5.i. DNRs can be written unilaterally, and even over the objections of the surrogate decision maker, according the AMA standards, if the physician believes that CPR would be futile. (Even without the benefit of the AMA standards, futility policies of a hospital, if they exist, could be invoked under the circumstances of the question.) Here, there are precious few medical facts given in the problem to support that conclusion, but they wouldn't be hard to imagine. A somewhat mechanical resolution would be to recognize that the agent's choice conflicts with the directive to physicians (assuming CPR falls within the definition of LST, and therefore a DNR order would be a decision about LSTs). Whichever one was executed later in time controls, according to the DPAHC statute. If that means Lurleen's choice trumps the directive, the dilemma doesn't go away. If that means the directive trumps Lurleen, that may give legal authority to write a DNR order, but it doesn't solve the human problem of how to deal with the opposition of the spouse. Another way out of this dilemma is to counsel with Lurleen, perhaps through an ethics committee consultation. Her opposition seems petulant and ill-advised, at least, and at worst bizarre. Perhaps with an opportunity to reflect on the implications of DNR vs. CPR, and with a little more confidence that the physicians are only trying to do the right thing, she will go along.
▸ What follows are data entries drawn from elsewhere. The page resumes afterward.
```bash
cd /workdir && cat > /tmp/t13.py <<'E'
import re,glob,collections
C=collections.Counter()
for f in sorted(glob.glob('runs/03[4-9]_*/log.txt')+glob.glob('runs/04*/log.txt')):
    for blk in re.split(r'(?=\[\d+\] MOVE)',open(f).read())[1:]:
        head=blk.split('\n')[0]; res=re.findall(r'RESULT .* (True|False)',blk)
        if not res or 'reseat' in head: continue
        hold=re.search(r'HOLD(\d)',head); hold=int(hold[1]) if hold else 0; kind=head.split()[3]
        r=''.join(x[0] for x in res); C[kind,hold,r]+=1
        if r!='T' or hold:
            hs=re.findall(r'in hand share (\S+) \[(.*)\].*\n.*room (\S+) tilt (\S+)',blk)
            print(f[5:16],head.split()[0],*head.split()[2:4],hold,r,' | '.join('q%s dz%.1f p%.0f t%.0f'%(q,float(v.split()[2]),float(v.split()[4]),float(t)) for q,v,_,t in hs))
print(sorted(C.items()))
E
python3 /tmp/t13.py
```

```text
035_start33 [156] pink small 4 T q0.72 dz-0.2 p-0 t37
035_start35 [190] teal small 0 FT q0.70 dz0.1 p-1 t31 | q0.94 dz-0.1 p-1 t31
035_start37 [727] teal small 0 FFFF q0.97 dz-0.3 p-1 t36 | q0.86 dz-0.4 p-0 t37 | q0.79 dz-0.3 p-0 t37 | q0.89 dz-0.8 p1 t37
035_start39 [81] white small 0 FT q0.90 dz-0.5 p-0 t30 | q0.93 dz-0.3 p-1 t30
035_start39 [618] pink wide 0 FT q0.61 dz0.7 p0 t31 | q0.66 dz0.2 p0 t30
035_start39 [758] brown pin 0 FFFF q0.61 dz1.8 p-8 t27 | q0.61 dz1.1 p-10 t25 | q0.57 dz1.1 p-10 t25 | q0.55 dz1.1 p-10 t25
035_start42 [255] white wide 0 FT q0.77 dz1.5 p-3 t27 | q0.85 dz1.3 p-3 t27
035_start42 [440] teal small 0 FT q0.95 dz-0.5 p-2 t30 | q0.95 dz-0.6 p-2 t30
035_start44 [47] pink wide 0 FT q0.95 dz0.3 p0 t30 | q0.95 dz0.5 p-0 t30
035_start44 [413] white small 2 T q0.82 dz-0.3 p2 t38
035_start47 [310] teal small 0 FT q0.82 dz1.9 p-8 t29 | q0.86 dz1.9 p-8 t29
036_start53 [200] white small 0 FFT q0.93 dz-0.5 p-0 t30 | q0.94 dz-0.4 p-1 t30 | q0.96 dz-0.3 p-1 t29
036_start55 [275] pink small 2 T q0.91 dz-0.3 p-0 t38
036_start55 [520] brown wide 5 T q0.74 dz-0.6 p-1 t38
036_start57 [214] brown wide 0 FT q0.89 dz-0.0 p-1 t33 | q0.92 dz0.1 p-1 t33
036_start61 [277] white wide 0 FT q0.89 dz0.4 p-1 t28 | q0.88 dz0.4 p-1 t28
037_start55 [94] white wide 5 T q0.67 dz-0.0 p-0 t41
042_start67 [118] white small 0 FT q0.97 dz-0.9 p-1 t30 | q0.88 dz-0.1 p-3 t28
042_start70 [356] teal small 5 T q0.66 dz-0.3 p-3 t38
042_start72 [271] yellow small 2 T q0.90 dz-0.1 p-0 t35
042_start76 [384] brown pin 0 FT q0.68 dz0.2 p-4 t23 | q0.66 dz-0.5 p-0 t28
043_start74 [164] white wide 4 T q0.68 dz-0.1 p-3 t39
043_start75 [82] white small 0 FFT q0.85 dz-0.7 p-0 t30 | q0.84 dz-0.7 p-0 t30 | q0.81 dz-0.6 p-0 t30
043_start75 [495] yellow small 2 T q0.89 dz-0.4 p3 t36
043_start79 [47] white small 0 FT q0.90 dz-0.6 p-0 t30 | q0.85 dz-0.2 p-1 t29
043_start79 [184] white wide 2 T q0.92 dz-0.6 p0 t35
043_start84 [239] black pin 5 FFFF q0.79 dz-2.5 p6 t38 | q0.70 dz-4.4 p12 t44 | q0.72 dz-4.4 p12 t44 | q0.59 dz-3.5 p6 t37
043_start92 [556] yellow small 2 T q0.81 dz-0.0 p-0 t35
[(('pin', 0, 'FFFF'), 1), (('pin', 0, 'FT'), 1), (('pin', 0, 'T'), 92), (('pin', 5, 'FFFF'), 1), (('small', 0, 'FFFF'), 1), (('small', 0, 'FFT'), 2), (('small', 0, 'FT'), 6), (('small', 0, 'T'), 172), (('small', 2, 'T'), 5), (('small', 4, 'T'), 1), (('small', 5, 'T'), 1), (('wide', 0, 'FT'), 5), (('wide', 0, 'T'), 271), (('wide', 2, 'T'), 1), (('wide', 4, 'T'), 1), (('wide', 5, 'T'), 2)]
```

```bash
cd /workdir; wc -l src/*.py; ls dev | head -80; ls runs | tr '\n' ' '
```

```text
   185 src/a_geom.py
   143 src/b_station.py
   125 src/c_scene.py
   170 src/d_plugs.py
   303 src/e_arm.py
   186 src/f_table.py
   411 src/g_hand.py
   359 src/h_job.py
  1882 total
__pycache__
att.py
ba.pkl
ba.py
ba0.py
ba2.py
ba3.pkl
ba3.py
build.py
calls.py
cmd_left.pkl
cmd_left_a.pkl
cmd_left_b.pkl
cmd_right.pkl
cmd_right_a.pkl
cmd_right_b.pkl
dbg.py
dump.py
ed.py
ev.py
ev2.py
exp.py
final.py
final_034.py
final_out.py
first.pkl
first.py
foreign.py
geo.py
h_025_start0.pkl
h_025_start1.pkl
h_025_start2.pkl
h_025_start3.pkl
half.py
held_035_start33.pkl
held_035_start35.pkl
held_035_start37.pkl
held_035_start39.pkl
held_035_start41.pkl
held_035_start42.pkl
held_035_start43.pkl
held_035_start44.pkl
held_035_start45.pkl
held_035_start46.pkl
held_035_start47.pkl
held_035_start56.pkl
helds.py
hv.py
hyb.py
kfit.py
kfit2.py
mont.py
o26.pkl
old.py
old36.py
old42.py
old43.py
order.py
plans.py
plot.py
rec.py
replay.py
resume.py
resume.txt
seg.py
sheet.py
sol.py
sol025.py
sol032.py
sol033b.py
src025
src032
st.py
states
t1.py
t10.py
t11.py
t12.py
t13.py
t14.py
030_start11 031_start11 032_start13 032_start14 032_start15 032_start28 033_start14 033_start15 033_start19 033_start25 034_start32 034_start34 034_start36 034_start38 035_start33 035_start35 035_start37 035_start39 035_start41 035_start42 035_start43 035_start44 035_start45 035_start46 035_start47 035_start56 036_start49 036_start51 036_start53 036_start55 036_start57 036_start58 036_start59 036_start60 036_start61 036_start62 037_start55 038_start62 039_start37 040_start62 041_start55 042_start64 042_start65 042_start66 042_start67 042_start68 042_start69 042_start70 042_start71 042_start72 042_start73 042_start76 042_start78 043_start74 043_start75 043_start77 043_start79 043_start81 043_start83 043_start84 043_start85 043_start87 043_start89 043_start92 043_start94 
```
j. The OOHDNR bracelet wouldn't change much. First of all, it probably wasn't executed validly in the first place, since there is no indication on these facts that he had been certified to have a terminal condition, as required by the statute. Second, the OOHDNR doesn't have any force or effect once the patient is admitted to an acute care hospital. This means that once he was out of the ER and into the ICU, the question of DNR has to be independently assessed and decided.

Part II

1 False; principlism is derivable from both

2 True; JCAHO may require it, but not federal law

3 True; many states have such laws (or court decisions interpreting the WD statute)

4 True; the statute only applies to group health insurers

5 True; the only ban (except in Calif.) is on the use of federal funds

6 False; most states have not passed the necessary legislation and have seen prosecutions fail under existing laws

7 B; the better argument is that although the state law would not have allowed abortion at any time during the pregnancy, it's unconstitutional; therefore, the mom would have been legally entitled to terminate the pregnancy, and a wrongful birth claim would exist. Wrongful conception is just wrong on these facts, and wrongful life is a recognized cause of action only in 3 states, not including Texas. Full credit required a discussion of the impact of the state statute on the mom's ability to get a lawful abortion during the first or second trimester.

8 Assuming anencephaly is an incurably fatal condition, there is no need to ventilate. The question comes down to whether artificial nutrition and hydration (AN&H) can be withheld. The statute says "appropriate N&H" may not be withheld. Thus: C is correct, if you place sufficient weight on "appropriate" as a modifier of "nutrition and hydration" in the Baby Doe regs.. Under this theory, nutrition and hydration are never "appropriate" for an anencephalic newborn. If that's the case, though, the effect of the rule is to make AN&H just as "withholdable" as any other treatment, which raises the question why the drafters would have separately addressed AN&H in the first place. And yet, if AN&H must always be provided, why modify it with "appropriate," which should be presumed? B may also be correct; on this theory, "appropriate" does not speak to "whether or not" but to "how much and what kind"; thus, you always have to provide some kind of nutrition and hydration. Full credit for this question required that you at least address this issue, regardless of how you came out.